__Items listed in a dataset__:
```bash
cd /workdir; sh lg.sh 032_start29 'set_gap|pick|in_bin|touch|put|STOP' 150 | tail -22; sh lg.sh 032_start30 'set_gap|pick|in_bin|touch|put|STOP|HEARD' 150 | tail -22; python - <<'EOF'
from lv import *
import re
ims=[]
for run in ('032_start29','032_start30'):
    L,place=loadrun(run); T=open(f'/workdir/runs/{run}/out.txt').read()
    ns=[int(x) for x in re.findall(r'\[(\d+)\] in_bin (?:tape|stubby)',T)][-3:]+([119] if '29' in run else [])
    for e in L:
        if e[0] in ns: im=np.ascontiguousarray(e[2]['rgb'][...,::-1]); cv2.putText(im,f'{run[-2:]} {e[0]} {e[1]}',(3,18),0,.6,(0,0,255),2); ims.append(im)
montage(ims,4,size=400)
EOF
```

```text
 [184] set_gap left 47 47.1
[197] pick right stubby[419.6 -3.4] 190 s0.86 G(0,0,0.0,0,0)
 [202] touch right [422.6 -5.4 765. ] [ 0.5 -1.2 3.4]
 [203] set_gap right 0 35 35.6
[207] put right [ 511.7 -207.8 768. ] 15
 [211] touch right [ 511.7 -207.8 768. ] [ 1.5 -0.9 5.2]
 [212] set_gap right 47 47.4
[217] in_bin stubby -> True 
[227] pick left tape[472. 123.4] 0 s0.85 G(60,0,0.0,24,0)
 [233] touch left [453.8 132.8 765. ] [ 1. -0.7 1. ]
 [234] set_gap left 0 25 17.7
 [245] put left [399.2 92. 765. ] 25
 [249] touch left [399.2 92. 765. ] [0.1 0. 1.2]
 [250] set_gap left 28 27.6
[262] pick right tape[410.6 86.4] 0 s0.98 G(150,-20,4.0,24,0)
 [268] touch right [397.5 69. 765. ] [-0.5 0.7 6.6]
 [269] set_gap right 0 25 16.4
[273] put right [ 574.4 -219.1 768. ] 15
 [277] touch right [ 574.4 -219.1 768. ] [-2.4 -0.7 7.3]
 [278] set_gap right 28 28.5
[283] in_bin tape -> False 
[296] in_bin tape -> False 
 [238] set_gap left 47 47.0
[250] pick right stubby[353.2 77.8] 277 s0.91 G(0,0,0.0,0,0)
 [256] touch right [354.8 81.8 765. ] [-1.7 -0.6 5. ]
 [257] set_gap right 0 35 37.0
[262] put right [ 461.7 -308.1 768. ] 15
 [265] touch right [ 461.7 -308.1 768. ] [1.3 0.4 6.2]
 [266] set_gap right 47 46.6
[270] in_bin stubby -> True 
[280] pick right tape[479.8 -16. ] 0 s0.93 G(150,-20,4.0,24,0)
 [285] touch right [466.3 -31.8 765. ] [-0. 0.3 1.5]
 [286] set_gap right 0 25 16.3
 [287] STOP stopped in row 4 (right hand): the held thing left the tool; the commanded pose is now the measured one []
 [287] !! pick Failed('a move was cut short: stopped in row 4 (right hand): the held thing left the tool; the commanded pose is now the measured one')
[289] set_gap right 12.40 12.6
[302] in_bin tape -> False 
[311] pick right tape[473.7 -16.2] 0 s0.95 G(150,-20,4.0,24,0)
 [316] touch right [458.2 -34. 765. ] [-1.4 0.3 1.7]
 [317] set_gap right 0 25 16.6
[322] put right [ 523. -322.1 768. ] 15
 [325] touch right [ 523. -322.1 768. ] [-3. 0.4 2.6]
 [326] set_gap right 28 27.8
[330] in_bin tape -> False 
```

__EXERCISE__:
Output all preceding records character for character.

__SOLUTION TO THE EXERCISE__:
```bash
cd /workdir; sh lg.sh 032_start29 'set_gap|pick|in_bin|touch|put|STOP' 150 | tail -22; sh lg.sh 032_start30 'set_gap|pick|in_bin|touch|put|STOP|HEARD' 150 | tail -22; python - <<'EOF'
from lv import *
import re
ims=[]
for run in ('032_start29','032_start30'):
    L,place=loadrun(run); T=open(f'/workdir/runs/{run}/out.txt').read()
    ns=[int(x) for x in re.findall(r'\[(\d+)\] in_bin (?:tape|stubby)',T)][-3:]+([119] if '29' in run else [])
    for e in L:
        if e[0] in ns: im=np.ascontiguousarray(e[2]['rgb'][...,::-1]); cv2.putText(im,f'{run[-2:]} {e[0]} {e[1]}',(3,18),0,.6,(0,0,255),2); ims.append(im)
montage(ims,4,size=400)
EOF
```

```text
 [184] set_gap left 47 47.1
[197] pick right stubby[419.6 -3.4] 190 s0.86 G(0,0,0.0,0,0)
 [202] touch right [422.6 -5.4 765. ] [ 0.5 -1.2 3.4]
 [203] set_gap right 0 35 35.6
[207] put right [ 511.7 -207.8 768. ] 15
 [211] touch right [ 511.7 -207.8 768. ] [ 1.5 -0.9 5.2]
 [212] set_gap right 47 47.4
[217] in_bin stubby -> True 
[227] pick left tape[472. 123.4] 0 s0.85 G(60,0,0.0,24,0)
 [233] touch left [453.8 132.8 765. ] [ 1. -0.7 1. ]
 [234] set_gap left 0 25 17.7
 [245] put left [399.2 92. 765. ] 25
 [249] touch left [399.2 92. 765. ] [0.1 0. 1.2]
 [250] set_gap left 28 27.6
[262] pick right tape[410.6 86.4] 0 s0.98 G(150,-20,4.0,24,0)
 [268] touch right [397.5 69. 765. ] [-0.5 0.7 6.6]
 [269] set_gap right 0 25 16.4
[273] put right [ 574.4 -219.1 768. ] 15
 [277] touch right [ 574.4 -219.1 768. ] [-2.4 -0.7 7.3]
 [278] set_gap right 28 28.5
[283] in_bin tape -> False 
[296] in_bin tape -> False 
 [238] set_gap left 47 47.0
[250] pick right stubby[353.2 77.8] 277 s0.91 G(0,0,0.0,0,0)
 [256] touch right [354.8 81.8 765. ] [-1.7 -0.6 5. ]
 [257] set_gap right 0 35 37.0
[262] put right [ 461.7 -308.1 768. ] 15
 [265] touch right [ 461.7 -308.1 768. ] [1.3 0.4 6.2]
 [266] set_gap right 47 46.6
[270] in_bin stubby -> True 
[280] pick right tape[479.8 -16. ] 0 s0.93 G(150,-20,4.0,24,0)
 [285] touch right [466.3 -31.8 765. ] [-0. 0.3 1.5]
 [286] set_gap right 0 25 16.3
 [287] STOP stopped in row 4 (right hand): the held thing left the tool; the commanded pose is now the measured one []
 [287] !! pick Failed('a move was cut short: stopped in row 4 (right hand): the held thing left the tool; the commanded pose is now the measured one')
[289] set_gap right 12.40 12.6
[302] in_bin tape -> False 
[311] pick right tape[473.7 -16.2] 0 s0.95 G(150,-20,4.0,24,0)
 [316] touch right [458.2 -34. 765. ] [-1.4 0.3 1.7]
 [317] set_gap right 0 25 16.6
[322] put right [ 523. -322.1 768. ] 15
 [325] touch right [ 523. -322.1 768. ] [-3. 0.4 2.6]
 [326] set_gap right 28 27.8
[330] in_bin tape -> False 
```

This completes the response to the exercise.